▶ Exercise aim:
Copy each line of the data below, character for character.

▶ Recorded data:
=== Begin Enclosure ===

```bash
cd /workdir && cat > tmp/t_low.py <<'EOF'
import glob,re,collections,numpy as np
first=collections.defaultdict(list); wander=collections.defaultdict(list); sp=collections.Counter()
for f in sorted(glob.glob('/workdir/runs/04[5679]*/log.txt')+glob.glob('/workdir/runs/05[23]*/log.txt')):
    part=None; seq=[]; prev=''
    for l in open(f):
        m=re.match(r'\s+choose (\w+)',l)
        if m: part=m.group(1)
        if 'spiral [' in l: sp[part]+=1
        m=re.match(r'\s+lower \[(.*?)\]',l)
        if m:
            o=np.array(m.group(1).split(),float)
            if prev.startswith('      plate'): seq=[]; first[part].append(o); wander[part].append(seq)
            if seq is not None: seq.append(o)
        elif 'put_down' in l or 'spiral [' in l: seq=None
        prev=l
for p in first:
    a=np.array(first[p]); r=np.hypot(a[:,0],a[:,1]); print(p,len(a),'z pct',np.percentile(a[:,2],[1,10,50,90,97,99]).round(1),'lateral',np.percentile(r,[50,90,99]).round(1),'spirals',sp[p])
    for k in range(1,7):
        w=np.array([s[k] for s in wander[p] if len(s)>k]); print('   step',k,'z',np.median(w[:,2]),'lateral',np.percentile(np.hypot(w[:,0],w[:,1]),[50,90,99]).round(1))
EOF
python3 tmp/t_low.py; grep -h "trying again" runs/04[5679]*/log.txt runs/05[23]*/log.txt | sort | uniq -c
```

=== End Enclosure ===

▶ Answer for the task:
```bash
cd /workdir && cat > tmp/t_low.py <<'EOF'
import glob,re,collections,numpy as np
first=collections.defaultdict(list); wander=collections.defaultdict(list); sp=collections.Counter()
for f in sorted(glob.glob('/workdir/runs/04[5679]*/log.txt')+glob.glob('/workdir/runs/05[23]*/log.txt')):
    part=None; seq=[]; prev=''
    for l in open(f):
        m=re.match(r'\s+choose (\w+)',l)
        if m: part=m.group(1)
        if 'spiral [' in l: sp[part]+=1
        m=re.match(r'\s+lower \[(.*?)\]',l)
        if m:
            o=np.array(m.group(1).split(),float)
            if prev.startswith('      plate'): seq=[]; first[part].append(o); wander[part].append(seq)
            if seq is not None: seq.append(o)
        elif 'put_down' in l or 'spiral [' in l: seq=None
        prev=l
for p in first:
    a=np.array(first[p]); r=np.hypot(a[:,0],a[:,1]); print(p,len(a),'z pct',np.percentile(a[:,2],[1,10,50,90,97,99]).round(1),'lateral',np.percentile(r,[50,90,99]).round(1),'spirals',sp[p])
    for k in range(1,7):
        w=np.array([s[k] for s in wander[p] if len(s)>k]); print('   step',k,'z',np.median(w[:,2]),'lateral',np.percentile(np.hypot(w[:,0],w[:,1]),[50,90,99]).round(1))
EOF
python3 tmp/t_low.py; grep -h "trying again" runs/04[5679]*/log.txt runs/05[23]*/log.txt | sort | uniq -c
```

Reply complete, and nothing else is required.